Altersvorsorge im Krisenmodus – Gewerkschaften sehen Gegenteil
Die Oberaufsicht der Pensionskassen spricht von einem grossen Verlust. Doch Gewerkschaften sehen die BVG in so gutem Zustand wie nie zuvor – und jubeln.
Das Wichtigste in Kürze
- Das Krisenjahr 2022 hat deutliche Spuren bei den Pensionskassen hinterlassen.
- Die Oberaufsicht der Pensionskassen legt ihren Jahresbericht mit einem grossen Minus vor.
- Doch die Gewerkschaft sieht aber die BVG in so gutem Zustand wie nie zuvor.
Bei den Pensionskassen hat das Krisenjahr 2022 deutliche Spuren hinterlassen. Sie wurden von dem Ukraine-Krieg, der Inflation und der unsicheren Wirtschaftslage geprägt. Von rekordhohen 118,5 sank der durchschnittliche Deckungsgrad der Vorsorgeeinrichtungen auf noch 107 Prozent.
Das Fazit von Vera Kupper Staub: «Es macht den Anschein, als ob wir nicht mehr aus dem Krisenmodus herausfinden.» Sie präsidiert die Oberaufsichtskommission Berufliche Vorsorge (OAK BV), die am heutigen Dienstag ihren Jahresbericht präsentierte.
Der Schweizerische Gewerkschaftsbund (SGB) hingegen sieht im gleichen Bericht den Nachweis dafür, dass genau das Gegenteil der Fall sei: «Den Pensionskassen geht es besser als je», schreibt dieser in einer Medienmitteilung.
Der SGB argumentiert, die meisten Pensionskassen verfügten auch nach den negativen Anlageergebnissen über solide Reserven. Gleichzeitig hätten sich die finanziellen Aussichten aufgrund der steigenden Zinsen laufend verbessert. Trotzdem seien zu viele Kassen den «ewig pessimistischen Experten-Meinungen gefolgt und hätten die rentenwirksamen Umwandlungssätze weiter gesenkt».
SGB kritisiert: Teuerung bei Analyse ignoriert
Die Oberaufsicht mache es sich in der Analyse gerade beim gewählten Schwerpunktthema zu einfach, kritisiert der SGB. Beim sogenannten «dritten Beitragszahler» handelt es sich um die Erträge aus dem angesparten Kapital. Zusammen mit den Beiträgen der Arbeitgeber und Arbeitnehmer bilden sie das Alterskapital. Die OAK BV kommt zum Schluss, der gesetzliche Auftrag sei erfüllt oder gar übertroffen.

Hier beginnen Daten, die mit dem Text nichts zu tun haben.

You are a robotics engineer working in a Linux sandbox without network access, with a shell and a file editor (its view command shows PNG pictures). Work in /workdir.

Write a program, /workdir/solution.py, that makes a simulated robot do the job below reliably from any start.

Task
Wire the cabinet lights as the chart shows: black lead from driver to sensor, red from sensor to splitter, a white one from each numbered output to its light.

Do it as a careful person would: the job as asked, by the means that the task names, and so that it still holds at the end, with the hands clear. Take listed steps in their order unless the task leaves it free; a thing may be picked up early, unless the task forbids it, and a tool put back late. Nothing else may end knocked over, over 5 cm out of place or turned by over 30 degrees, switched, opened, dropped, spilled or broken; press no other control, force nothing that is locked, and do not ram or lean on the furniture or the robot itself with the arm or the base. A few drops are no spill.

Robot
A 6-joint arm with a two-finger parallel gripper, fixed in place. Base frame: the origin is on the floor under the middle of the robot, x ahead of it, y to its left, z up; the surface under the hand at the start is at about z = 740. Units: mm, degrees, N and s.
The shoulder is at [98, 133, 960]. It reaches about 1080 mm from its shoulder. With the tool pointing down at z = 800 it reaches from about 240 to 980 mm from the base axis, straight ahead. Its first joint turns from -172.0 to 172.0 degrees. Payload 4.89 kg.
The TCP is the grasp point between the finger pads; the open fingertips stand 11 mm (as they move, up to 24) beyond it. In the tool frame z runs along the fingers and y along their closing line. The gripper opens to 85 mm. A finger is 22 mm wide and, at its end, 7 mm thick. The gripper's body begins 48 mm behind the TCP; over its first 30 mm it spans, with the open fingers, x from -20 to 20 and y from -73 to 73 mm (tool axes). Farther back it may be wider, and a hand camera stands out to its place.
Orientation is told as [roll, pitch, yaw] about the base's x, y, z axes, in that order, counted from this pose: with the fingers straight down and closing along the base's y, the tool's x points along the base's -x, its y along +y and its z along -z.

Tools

Der SGB bemängelt, bei der Analyse sei die Bedeutung der Teuerung schlicht ignoriert worden. Eine eigene Analyse habe ausserdem ergeben, dass die Bedeutung des «dritten Beitragszahlers» konstant gesunken sei. Im Jahr 2000 habe dieser noch einen Drittel der Beiträge gezahlt, 2015 nur noch einen Fünftel.
«Pensionskassen geben skandalös tiefe Verzinsung weiter»
Der Bericht zeige klar, dass es den Pensionskassen gut gehe und die Versicherer am meisten von den Kapitalerträgen profitierten: «Trotz steigenden Zinsen geben sie den angeschlossenen Arbeitnehmenden eine skandalös tiefe Verzinsung weiter.»
Die Gewerkschaften verlangen nun höhere Pensionskassenrenten und einen Teuerungsausgleich für Rentnerinnen und Rentner. Doch zuvor gelte es, die vom Parlament verabschiedete BVG-Vorlage mittels Referendum zu verhindern. Mit dieser soll unter anderem der Umwandlungssatz von 6,8 auf 6 Prozent gesenkt werden.
Die Aufsichtskommission schreibt in ihrem Bericht dazu: Die Umverteilungsphase zulasten der aktiven Versicherten sei zu ihrem Ende gekommen. Doch dies gelte nicht für die BVG-Minimalkassen – also jene, die nur das gesetzliche Minimum versichern. Diese könnten erst durch die BVG-Reform ein Leistungsniveau ohne Umverteilung finanzieren.